また、同じ実験におけるSRPイメージを図5に示す。
図5の結果から、前記検出工程(図4の(I)及び(III)の工程)においては、バイオチップ上のリガンドとアナライトであるエクソソームの表面分子とが相互作用していることが分かる。また、その後の再生工程(図4の(II)及び(IV)の工程)において、前記アナライトはもはや検出されていないので、前記再生溶液によって、アナライトが除去されたことが分かった。なお、図5の(I)~(IV)は、図4中の(I)~(IV)のそれぞれの工程を表している。
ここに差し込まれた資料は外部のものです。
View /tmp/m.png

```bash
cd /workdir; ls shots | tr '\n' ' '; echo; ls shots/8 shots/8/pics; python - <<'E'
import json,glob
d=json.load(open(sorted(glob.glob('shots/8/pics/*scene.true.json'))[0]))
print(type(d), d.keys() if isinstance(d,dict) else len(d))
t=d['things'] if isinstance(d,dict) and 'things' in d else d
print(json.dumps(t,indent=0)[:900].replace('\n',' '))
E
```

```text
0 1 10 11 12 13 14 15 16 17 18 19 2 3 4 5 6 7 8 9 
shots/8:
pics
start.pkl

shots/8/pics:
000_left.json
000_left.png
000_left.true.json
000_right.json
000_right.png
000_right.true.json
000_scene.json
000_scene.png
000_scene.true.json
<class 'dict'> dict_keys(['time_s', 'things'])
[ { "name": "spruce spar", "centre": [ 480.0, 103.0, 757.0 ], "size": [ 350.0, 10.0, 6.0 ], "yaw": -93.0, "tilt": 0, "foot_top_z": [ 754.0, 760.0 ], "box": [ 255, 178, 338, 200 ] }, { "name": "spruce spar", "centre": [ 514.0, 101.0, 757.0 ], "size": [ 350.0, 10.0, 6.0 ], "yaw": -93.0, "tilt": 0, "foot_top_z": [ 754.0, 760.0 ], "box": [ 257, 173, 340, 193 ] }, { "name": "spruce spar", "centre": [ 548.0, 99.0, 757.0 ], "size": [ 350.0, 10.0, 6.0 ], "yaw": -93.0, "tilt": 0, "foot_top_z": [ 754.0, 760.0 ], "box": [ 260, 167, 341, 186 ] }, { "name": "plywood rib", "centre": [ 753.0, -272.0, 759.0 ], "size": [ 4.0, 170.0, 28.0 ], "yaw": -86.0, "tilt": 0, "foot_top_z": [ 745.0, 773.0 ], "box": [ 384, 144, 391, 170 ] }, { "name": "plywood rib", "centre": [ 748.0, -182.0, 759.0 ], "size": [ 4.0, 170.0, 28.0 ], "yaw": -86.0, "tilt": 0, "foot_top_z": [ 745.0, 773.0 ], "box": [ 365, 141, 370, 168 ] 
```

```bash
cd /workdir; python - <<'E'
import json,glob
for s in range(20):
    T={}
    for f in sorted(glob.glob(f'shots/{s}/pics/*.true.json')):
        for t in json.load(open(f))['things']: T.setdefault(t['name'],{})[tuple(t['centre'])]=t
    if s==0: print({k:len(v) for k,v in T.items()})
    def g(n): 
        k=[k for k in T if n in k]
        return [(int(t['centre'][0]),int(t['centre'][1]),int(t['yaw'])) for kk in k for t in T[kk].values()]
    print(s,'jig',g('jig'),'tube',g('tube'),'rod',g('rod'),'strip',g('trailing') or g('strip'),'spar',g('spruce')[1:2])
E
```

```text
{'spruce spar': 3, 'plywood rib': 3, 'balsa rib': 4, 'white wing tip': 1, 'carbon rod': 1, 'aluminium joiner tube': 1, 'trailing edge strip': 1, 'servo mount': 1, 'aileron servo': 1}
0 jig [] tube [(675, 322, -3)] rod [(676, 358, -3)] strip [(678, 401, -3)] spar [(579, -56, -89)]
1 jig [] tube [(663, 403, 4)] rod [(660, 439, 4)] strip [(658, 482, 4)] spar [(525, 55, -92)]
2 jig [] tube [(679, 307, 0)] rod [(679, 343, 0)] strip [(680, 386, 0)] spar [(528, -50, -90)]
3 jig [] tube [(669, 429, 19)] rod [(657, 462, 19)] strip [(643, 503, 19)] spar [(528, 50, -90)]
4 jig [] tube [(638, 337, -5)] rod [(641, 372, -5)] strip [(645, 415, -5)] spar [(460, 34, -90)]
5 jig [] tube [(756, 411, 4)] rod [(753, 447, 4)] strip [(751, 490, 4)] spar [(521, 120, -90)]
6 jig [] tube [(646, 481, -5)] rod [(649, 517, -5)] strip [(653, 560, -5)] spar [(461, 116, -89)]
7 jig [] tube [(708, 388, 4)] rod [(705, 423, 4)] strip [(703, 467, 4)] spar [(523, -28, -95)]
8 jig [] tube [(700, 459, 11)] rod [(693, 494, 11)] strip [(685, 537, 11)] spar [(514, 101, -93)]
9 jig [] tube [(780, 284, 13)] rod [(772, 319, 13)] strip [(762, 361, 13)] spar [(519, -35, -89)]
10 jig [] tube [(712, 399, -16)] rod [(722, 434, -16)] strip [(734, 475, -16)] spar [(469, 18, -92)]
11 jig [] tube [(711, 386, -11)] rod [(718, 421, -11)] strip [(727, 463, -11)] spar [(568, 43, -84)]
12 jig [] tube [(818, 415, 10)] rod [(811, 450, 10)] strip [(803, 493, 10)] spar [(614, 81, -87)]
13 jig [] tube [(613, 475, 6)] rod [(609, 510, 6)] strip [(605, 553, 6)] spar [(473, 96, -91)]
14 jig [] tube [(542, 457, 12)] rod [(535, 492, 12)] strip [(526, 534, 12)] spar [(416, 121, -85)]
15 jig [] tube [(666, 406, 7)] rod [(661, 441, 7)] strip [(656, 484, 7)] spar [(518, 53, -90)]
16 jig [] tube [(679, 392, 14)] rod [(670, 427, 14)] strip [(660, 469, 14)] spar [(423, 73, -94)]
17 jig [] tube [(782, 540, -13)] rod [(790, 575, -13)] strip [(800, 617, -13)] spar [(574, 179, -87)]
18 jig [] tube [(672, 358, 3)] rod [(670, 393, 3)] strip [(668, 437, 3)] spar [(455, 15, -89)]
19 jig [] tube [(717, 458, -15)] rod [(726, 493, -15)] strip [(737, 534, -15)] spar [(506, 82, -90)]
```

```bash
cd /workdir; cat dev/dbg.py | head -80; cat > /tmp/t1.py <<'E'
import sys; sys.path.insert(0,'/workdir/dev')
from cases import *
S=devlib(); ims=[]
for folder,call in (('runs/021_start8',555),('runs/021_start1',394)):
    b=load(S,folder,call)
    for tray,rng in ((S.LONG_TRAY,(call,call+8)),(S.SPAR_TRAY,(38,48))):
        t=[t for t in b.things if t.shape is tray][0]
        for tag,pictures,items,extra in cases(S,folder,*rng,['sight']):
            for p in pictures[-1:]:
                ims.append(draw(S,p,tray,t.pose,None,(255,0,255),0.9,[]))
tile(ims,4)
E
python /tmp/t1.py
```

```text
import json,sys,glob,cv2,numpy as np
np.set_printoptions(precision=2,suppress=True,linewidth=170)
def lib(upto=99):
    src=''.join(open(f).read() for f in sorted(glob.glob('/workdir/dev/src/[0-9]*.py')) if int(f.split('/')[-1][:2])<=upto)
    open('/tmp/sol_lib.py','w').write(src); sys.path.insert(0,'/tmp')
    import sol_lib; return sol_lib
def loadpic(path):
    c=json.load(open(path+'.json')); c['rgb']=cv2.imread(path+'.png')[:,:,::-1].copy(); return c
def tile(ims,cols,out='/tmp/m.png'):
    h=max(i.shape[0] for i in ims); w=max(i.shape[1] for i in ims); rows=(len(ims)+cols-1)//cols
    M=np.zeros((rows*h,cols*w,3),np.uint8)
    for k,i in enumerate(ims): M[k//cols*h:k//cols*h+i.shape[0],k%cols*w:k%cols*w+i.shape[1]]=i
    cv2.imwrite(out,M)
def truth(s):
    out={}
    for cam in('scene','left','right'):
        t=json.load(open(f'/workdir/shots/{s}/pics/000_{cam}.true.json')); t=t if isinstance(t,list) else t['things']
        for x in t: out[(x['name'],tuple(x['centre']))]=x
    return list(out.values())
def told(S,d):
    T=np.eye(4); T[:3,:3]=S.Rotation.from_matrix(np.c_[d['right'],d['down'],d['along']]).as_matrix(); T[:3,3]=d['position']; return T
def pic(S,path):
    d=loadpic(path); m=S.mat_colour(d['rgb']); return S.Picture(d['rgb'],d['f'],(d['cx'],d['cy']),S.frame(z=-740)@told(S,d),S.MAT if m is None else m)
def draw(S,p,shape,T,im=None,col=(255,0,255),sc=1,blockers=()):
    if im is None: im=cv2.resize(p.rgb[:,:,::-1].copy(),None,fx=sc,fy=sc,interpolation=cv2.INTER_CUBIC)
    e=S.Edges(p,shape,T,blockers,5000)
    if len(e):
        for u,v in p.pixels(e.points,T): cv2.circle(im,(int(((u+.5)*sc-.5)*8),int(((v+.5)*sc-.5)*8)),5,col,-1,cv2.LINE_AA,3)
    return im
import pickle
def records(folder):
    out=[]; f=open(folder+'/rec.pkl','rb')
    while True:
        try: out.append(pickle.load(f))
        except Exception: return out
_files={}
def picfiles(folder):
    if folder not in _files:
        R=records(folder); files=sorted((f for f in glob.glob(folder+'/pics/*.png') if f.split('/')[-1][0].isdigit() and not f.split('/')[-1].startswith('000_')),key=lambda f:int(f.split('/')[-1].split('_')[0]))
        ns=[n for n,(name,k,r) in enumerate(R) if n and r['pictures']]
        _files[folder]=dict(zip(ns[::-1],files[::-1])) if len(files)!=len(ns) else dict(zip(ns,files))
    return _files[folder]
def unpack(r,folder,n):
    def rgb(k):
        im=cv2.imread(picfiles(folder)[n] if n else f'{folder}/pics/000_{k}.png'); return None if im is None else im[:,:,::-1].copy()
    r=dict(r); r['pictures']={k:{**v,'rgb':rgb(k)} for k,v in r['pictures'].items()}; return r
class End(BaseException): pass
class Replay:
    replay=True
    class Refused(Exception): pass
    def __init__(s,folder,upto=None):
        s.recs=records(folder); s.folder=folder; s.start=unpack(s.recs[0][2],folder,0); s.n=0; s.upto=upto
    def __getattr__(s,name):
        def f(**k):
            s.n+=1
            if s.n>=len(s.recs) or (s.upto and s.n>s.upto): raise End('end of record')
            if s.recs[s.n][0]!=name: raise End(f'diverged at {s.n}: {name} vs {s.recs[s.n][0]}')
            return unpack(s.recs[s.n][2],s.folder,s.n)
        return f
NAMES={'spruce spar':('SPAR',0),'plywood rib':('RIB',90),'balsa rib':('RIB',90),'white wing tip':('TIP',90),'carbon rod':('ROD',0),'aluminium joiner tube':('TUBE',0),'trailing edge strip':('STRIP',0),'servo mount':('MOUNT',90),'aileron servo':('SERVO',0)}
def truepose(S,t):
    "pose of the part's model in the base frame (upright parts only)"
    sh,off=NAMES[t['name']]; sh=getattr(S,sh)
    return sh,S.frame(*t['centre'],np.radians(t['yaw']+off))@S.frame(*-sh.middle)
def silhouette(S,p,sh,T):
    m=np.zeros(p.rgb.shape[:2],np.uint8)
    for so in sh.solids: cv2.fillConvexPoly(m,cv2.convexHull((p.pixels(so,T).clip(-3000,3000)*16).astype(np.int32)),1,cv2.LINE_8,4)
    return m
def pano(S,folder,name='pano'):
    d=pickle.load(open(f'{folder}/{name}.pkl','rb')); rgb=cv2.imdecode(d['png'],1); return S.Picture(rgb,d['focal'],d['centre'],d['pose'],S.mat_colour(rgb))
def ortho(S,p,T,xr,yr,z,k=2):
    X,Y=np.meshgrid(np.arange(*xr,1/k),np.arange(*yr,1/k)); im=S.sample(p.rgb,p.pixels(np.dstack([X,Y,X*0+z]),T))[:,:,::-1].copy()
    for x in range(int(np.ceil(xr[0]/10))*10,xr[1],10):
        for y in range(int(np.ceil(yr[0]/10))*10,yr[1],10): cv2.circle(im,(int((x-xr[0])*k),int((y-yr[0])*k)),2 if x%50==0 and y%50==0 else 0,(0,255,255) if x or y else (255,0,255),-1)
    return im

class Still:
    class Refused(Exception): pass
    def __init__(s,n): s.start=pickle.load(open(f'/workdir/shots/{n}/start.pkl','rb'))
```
さらに、このようにして再生されたバイオチップに、エクソソームを再度供給したところ、金属イオンを必要とするリガンドであっても、最初の分析時と同様に相互作用が検出できることが確かめられた。
なお、同じ実験操作で、再生溶液として、例えば、先行文献1に記載されているPBSを使用した場合には、リガンドからアナライトは除去されるものの、結合に必要な金属イオンが供給されないため、次の分析時には相互作用が検出できないと考えられる。
また、今回の実施例では、金属イオンとしてマグネシウムイオンを含む塩化マグネシウムを使用したが、この金属イオンをマンガンイオンやカルシウムイオンなどの他の2価イオンにしたとしても、同じ結果が得られると考えられる。とくにマンガンにオンについては、マグネシウムイオンとイオン半径が近いので、ほとんど同じ結果が得られることが予想できる。
100・・・相互作用検出装置
1・・・バイオチップ
2・・・流路
3・・・流通機構
4・・・検出部4
A・・・アナライト
B・・・リガンド
C・・・金属イオン

Claims (7)

  1. アナライトであるエクソソームを含む試料をリガンドに接触させて相互作用を検出する検出工程と、
    前記リガンドを前記試料と接触させる前の状態に戻す再生工程とを含む相互作用検出方法であって、
    前記リガンドが、アナライトとの結合に金属イオンを必要とするレクチンであり、
    前記再生工程において、前記リガンドから前記アナライトを除去するとともに、前記リガンドに、前記金属イオンを供給する溶液を使用することを特徴とする相互作用検出方法。
  2. 前記金属イオンが、2価の金属イオンを含むものであることを特徴とする請求項1記載の相互作用検出方法。
  3. 前記金属イオンが、マグネシウムイオン又はマンガンイオンを含むものであることを特徴とする請求項1又は2に記載の相互作用検出方法。
  4. 表面プラズモン共鳴現象を利用することを特徴とする請求項1乃至3のいずれか一項に記載の相互作用検出方法。
  5. 前記溶液が、前記金属イオンの塩を含有するものであり、前記塩の濃度が1mol/L以上5mol/L以下であることを特徴とする請求項1乃至4のいずれか一項に記載の相互作用検出方法。
  6. 基材の表面にリガンドを固定したバイオチップと、
    前記バイオチップを内部に収容する流路と、
    前記流路にアナライトであるエクソソームを含有する試料溶液を流通させる流通機構と、
    前記バイオチップ表面での前記リガンドと前記アナライトとの相互作用を検出する検出部と、を備える相互作用検出装置であって、
    前記リガンドが、前記アナライトとの結合に金属イオンを必要とするレクチンであり、
    前記流通機構が、前記試料溶液を流通させた後に、前記流路に、前記リガンドから前記アナライトを除去するとともに、前記リガンドに前記金属イオンを供給する溶液を流通させるものであることを特徴とする相互作用検出装置。
  7. アナライトであるエクソソームとの結合に金属イオンを必要とするリガンドであるレクチンを基材の表面に固定したバイオチップと、
    前記リガンドから前記アナライトを除去するとともに、前記リガンドに前記金属イオンを供給する溶液とを含むバイオチップ再生キット。